Martin Häusling, agricultural policy spokesman of the Greens in the European Parliament and member of the Environment Committee, who has been campaigning for an agricultural turnaround for years, emphasised: "40% of pesticide use is completely senseless. The use of pesticides must be the exception and not the rule." The drastic reduction of pesticides is an urgent necessity, he said. With regard to the authorisation procedure, Häusling stated: "We are far away from an authorisation procedure that is safe enough to be relied on."

Organic sector's Alliance for Grandchildren-Friendly Agriculture "Ackergifte? No thanks"
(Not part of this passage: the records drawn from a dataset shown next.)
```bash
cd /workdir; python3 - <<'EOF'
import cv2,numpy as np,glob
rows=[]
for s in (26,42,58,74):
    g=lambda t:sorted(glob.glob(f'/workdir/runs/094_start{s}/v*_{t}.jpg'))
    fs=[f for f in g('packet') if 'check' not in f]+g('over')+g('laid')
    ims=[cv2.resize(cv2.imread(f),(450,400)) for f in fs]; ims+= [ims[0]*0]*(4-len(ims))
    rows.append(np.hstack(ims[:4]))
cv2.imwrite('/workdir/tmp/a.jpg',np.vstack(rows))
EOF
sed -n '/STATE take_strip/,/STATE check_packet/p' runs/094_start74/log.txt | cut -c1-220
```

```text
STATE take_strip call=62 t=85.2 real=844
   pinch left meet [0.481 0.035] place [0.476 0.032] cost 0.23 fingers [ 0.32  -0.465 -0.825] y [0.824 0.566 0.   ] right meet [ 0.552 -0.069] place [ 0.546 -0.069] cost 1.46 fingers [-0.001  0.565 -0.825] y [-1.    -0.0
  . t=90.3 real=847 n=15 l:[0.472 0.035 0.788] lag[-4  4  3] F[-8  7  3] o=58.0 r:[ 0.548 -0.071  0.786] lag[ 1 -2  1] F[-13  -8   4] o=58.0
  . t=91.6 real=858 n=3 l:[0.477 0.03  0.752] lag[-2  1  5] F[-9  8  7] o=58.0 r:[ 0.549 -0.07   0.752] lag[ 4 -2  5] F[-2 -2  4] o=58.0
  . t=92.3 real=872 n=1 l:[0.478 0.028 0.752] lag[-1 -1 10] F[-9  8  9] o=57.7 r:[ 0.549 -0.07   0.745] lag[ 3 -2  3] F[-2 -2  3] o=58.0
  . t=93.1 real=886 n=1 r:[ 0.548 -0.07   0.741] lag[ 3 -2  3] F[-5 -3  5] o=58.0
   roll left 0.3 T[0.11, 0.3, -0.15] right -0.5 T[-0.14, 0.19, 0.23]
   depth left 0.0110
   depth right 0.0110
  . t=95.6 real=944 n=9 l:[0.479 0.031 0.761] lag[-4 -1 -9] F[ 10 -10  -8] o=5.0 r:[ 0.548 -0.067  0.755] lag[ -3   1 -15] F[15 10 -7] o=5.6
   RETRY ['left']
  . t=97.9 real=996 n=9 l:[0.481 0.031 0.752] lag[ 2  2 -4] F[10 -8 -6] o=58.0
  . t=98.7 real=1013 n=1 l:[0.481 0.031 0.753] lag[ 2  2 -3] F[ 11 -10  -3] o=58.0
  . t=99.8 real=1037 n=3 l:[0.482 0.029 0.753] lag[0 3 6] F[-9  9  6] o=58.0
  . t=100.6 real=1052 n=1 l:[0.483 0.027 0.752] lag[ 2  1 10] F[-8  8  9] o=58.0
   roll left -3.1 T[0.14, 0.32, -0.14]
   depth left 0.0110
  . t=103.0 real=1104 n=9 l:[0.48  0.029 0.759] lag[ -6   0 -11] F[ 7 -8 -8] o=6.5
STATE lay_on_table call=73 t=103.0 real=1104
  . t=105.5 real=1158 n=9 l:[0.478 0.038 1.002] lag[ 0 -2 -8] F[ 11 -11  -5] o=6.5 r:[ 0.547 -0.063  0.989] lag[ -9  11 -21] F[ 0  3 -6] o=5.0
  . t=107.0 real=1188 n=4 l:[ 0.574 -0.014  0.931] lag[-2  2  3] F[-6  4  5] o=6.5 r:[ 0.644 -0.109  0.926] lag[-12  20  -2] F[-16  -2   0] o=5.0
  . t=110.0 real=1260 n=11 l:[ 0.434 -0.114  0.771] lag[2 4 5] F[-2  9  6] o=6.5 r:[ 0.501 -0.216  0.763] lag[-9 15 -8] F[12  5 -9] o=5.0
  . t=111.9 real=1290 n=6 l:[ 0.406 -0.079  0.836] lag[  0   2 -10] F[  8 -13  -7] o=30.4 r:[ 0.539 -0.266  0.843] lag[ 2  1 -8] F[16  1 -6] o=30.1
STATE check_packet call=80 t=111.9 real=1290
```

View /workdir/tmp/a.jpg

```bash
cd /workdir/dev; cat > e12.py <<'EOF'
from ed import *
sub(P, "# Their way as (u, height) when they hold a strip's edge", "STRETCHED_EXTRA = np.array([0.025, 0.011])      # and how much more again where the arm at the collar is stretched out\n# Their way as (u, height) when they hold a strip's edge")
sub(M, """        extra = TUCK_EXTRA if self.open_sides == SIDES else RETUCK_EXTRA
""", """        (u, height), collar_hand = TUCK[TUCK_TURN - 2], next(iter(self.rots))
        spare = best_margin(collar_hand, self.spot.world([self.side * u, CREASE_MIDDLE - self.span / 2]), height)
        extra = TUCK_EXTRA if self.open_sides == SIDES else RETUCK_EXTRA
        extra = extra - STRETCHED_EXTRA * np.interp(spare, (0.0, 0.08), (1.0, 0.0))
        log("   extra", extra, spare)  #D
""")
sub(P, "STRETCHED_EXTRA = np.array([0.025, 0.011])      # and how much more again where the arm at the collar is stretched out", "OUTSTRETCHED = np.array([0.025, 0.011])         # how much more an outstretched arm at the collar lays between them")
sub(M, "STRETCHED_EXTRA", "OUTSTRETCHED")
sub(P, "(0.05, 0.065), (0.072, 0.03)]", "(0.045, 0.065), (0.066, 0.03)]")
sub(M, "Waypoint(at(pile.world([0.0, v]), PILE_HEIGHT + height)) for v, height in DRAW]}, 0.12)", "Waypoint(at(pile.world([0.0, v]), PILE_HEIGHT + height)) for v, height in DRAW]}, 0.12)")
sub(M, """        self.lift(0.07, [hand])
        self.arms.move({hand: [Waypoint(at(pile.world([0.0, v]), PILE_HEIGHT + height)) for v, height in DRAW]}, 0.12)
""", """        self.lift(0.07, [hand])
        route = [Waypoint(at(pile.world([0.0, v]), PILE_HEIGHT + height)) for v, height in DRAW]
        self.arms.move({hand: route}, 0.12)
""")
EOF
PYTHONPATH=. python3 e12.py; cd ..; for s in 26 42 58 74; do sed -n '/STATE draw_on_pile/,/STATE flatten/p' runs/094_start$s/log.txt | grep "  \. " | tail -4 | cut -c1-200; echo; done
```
Pesticide reduction regulation proposal postponed

European Commission representative Andrew Owen-Griffiths said of the new Sustainable Use of Pesticides Regulation under the Farm to Fork Strategy: "We are not going to water down the regulation. The proposal for the regulation is fixed and there will be no more changes." Owen-Griffiths dismissed accusations that the publication of the regulation had been postponed due to pressure from the agricultural lobby. The postponement would only have to do with prioritisation due to the Ukraine war. The publication could probably be expected on 22 June, but in any case before the parliamentary summer recess.


Appeal to politics and industry

Johanna Bär states in her closing remarks: "Our study provides the basis for change. The issue of phasing out pesticides must finally become part of everyday social and political life. We hope that the EU Commission will make the right decisions and not water down the goals of the Farm-to-Fork Strategy." In addition to politicians, BEL board member Johannes Heimrath also appeals to the industry:

"Just turn their paradigm around. Move away from the battle metaphor to the care metaphor, i.e. from pathogenesis to salutogenesis. Find things that nourish and protect instead of things that kill and destroy."